Re: National Poetry Month Celebration 2019 - Post Poems Here!

Posted: Wed Apr 10, 2019 6:03 am
by Gyppo
Nicole,

The 'squiggles' are usually the first movement I see in a morning through my bedroom window, whilst still lying in bed ;-)  Just occasionally an early flying crow or magpie will arrow past still sleepy eyes en route to it's first meal of the day, but usually it's squirrel callisthenics  as first one appears and then others start to chase it around. 

Often right on that momentary cusp when night's monochrome images change imperceptibly to daylight colours.

Gyppo

Re: National Poetry Month Celebration 2019 - Post Poems Here!
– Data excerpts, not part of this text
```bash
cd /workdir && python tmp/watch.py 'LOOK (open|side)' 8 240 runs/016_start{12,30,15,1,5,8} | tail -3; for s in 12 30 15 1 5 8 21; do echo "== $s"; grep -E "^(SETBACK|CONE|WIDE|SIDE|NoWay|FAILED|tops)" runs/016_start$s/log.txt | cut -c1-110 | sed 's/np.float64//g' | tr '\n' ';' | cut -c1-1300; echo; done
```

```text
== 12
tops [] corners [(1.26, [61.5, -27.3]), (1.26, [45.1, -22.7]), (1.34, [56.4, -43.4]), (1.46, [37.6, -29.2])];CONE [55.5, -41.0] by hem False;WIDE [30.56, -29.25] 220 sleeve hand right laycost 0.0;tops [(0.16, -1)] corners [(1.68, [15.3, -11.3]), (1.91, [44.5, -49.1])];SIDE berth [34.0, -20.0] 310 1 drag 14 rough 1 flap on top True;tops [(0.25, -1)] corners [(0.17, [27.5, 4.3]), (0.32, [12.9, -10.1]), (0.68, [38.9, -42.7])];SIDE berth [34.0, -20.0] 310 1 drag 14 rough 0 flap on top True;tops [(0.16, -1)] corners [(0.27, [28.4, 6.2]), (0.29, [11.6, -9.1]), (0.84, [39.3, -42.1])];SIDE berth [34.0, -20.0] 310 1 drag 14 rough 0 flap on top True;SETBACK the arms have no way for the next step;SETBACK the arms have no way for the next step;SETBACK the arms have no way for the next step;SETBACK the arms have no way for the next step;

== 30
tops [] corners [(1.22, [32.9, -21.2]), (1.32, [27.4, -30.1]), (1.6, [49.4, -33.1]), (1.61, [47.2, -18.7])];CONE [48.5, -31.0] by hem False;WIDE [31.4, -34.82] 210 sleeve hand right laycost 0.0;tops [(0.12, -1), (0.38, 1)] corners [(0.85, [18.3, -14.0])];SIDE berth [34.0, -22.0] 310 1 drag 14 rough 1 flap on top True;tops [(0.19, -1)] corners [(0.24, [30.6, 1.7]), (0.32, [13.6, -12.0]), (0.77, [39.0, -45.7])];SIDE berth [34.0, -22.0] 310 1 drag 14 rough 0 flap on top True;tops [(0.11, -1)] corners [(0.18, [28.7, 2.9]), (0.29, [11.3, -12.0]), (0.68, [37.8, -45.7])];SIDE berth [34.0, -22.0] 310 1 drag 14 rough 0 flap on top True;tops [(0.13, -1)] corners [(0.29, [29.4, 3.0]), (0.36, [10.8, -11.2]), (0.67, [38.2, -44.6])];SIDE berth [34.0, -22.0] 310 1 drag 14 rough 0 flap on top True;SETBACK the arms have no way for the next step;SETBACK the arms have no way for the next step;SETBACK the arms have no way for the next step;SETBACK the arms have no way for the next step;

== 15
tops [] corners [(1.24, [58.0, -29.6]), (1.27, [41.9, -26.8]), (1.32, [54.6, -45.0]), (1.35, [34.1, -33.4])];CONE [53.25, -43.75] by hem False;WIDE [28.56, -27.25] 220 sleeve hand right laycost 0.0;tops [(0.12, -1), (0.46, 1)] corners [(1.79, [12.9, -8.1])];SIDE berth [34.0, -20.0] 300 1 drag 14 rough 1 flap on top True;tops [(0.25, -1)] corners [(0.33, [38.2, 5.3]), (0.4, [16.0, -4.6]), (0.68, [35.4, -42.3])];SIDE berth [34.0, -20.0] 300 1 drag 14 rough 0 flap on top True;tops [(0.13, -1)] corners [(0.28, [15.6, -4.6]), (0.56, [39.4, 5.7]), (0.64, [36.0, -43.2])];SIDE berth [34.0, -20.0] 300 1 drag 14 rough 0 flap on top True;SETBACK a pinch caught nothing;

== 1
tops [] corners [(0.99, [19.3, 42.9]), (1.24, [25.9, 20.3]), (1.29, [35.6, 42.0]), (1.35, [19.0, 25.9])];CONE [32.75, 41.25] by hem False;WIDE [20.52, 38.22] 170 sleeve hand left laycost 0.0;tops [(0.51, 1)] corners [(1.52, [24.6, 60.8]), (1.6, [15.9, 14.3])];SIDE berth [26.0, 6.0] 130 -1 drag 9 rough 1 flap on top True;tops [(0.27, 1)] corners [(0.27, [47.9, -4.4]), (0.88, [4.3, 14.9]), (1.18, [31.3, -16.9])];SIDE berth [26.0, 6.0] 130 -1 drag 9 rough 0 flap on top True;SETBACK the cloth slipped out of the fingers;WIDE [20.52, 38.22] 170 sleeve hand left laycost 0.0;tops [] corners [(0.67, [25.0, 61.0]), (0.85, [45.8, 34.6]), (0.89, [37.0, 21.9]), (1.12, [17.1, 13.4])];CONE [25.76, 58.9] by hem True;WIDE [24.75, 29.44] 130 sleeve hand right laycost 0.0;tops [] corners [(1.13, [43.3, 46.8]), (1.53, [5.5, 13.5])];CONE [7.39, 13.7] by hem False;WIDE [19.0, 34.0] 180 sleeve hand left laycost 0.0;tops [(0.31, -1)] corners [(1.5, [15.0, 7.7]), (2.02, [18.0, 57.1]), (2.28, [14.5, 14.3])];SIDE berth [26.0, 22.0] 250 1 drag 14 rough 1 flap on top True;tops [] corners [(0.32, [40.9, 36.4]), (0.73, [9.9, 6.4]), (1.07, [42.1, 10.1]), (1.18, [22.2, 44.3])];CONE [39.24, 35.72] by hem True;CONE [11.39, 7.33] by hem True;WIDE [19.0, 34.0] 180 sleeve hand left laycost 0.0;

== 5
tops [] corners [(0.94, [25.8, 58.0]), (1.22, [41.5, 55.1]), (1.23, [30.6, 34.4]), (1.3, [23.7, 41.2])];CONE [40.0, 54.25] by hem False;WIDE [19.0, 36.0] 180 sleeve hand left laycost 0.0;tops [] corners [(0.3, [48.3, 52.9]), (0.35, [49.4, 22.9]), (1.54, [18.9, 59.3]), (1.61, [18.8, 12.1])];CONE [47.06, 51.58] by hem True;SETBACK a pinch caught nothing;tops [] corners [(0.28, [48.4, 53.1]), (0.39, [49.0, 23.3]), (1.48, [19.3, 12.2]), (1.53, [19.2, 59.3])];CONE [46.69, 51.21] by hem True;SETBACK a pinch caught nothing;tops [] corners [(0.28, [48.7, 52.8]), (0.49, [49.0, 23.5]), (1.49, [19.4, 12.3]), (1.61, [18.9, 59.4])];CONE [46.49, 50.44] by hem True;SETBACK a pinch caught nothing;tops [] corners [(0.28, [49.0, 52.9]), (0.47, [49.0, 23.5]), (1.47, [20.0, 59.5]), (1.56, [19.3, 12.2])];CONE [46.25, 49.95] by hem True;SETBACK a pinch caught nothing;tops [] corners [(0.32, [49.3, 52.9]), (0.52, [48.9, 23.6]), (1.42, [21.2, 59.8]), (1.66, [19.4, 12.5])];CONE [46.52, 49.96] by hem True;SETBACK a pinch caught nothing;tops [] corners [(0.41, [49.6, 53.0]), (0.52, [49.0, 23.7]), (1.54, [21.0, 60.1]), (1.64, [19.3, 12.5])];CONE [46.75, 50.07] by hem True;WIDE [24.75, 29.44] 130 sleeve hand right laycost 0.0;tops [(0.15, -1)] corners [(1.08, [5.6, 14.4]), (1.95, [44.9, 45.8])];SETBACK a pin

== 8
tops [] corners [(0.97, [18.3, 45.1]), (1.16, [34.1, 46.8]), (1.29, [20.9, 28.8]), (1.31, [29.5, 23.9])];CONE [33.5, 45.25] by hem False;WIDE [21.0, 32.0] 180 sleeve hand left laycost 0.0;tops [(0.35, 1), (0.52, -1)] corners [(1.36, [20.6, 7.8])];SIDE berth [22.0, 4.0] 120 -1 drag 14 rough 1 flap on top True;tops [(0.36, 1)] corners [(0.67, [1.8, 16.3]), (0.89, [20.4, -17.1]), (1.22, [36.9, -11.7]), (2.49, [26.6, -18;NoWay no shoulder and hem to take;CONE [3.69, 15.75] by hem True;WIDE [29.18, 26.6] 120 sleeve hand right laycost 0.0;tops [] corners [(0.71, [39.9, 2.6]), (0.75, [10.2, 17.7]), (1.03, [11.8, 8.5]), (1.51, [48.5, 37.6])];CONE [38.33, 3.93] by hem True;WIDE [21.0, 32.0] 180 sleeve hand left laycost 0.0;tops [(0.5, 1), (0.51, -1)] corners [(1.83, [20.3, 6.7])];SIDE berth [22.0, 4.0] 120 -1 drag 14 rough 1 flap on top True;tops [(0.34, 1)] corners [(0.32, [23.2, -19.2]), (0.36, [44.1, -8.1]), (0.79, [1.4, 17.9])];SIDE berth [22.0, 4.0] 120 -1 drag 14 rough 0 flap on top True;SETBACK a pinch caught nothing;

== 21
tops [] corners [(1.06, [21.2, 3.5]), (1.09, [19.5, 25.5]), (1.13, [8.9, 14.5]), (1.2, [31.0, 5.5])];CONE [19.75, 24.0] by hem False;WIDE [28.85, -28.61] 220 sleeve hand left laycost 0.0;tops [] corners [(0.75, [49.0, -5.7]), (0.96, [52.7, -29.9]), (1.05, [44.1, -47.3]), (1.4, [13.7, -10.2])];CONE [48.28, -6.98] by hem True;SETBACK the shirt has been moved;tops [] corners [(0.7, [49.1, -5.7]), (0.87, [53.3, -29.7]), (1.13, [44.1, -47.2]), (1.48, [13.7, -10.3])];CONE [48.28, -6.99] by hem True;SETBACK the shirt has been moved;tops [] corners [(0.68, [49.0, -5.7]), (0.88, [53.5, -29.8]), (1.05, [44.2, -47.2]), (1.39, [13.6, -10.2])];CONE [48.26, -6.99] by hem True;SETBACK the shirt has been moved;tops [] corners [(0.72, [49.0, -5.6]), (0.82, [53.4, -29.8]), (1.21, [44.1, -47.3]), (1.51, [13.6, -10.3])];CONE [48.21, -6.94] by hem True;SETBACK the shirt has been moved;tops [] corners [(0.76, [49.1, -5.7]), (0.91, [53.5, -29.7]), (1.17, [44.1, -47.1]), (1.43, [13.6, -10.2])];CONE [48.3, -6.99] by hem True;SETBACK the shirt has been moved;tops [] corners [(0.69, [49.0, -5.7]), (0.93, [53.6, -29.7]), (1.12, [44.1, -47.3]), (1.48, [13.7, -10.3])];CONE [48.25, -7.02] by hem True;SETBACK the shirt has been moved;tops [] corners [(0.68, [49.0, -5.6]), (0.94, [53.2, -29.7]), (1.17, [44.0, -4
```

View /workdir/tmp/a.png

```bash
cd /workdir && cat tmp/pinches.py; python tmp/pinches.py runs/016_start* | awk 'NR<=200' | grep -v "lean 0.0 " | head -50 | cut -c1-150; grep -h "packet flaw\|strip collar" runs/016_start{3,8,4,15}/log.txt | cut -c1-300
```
Posted: Wed Apr 10, 2019 7:29 am
by Dave
Sacralization
Her skin remains untouched, in a space unbreathed.
She cultivates aloneness in the half-dark just inside
a circle of candle light. At night she sits an arm’s length
from a window that looks out, allows no look within.
She reads aloud from her diary, her voice barely
rising and falling, a shallow chant, more a memory than real.
An ancient oak, her nearest companion, dares to shape
rhymes and harmonies with this her constant prayer.
Once, there had been a love living beyond this imagination.
One whose heart sought rather than found.